The Gazette covers City Hall, now a flood-damaged icon on May's Island in the Cedar River

Good news for library lovers: New downtown library looks in the offing; and plan is for library to open a temporary downtown space by June

In Cedar Rapids Library Board, FEMA, Floods on March 19, 2009 at 10:40 pm

Library lovers had a good week in Cedar Rapids.

On Thursday, the Federal Emergency Management Agency confirmed that the library board and city officials were right: The downtown library took a tougher hit from the June 2008 flood than FEMA first has suggested. In fact, the flood caused extensive enough damage -– equal to 58 percent of the library’s value -– that FEMA now will support the building of a new library.

The library board must ask FEMA now for approval to build in a new location, which Susan Corrigan, the president of the nine-member library board, said she favors.

Many library supporters, Corrigan noted, have a strong affection for the existing library building on First Street SE, but she said she doesn’t want a library at that spot to go through a devastating flood again. And she said that has been the sentiment of the library board.

A second piece of good news for the library this week is the way Iowa Sens. Tom Harkin and Chuck Grassley and Congressman Dave Loebsack came to the library’s defense. The three elected officials fired off letters to FEMA protesting the agency’s decision not to pay the library for expenses related to the library’s temporary operation at Westdale Mall.

A FEMA spokesman in Cedar Rapids on Thursday noted that the FEMA decision has been appealed.

The library board’s Corrigan cautioned this week that FEMA’s favorable damage assessment on the downtown library does not mean that a new library will be going up any time soon. It took nine months to convince FEMA to see the library’s damage the way the library board and City Hall saw it, and it will take more time to wade through the FEMA funding process before a new library is ever built, she said.

Corrigan said the new damage finding at the library clears the way to build new on the existing site, but the library board will have to make a request for permission to build on a new site.

With much negotiation yet to come, Corrigan had another piece of good news. She reported that the library board will open a temporary library in the downtown, likely by June.

The location will be in a space formerly occupied by the Art Cellar Co., 221 Third St. SE. She said the interim library operation there would be similar to the library’s Westdale Mall branch before the library expanded there after the flood.

  1. I, for one, lament the passing of the Library as it was built in the 80’s. It is one of the few good examples of brutalist or pseudo-brutalist architecture left in the city, and it would be a shame to see it torn down and replaced with something that is likely to resemble the GreatAmerica building.

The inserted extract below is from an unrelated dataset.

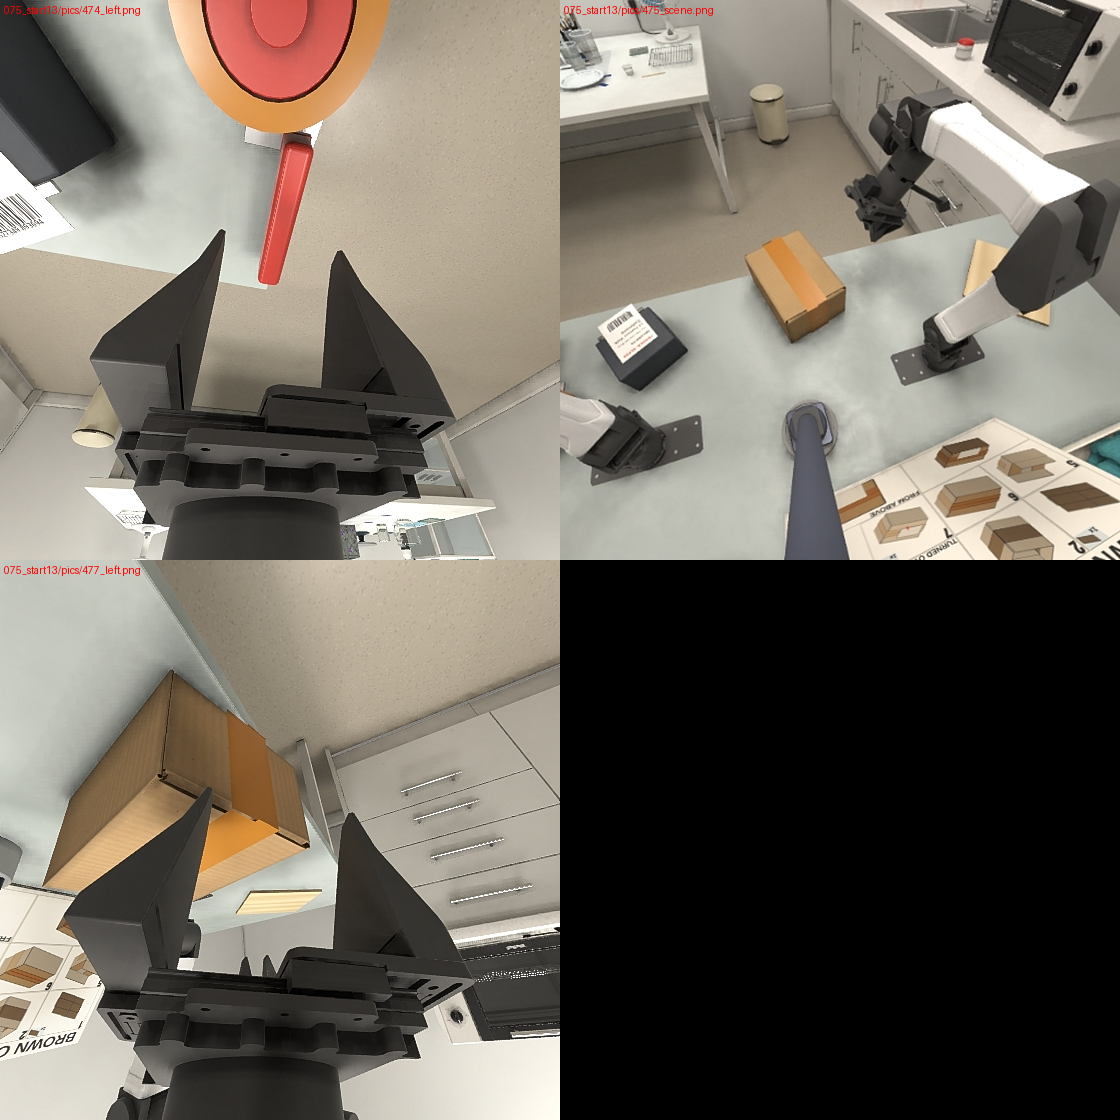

    Don’t get me wrong, I have nothing against the GA building or against glass-and-steel buildings in general; I think they’re beautiful and modern. But the intense planning, innovation, and labor that went into designing and building the concrete structure that used to be the Library is something that should be honored and remembered. Maybe they can save the central concrete staircase and use it as an entrance to the new building, as any occupied spaces in the new building will have to be built at least one foot above the 2008 flood level.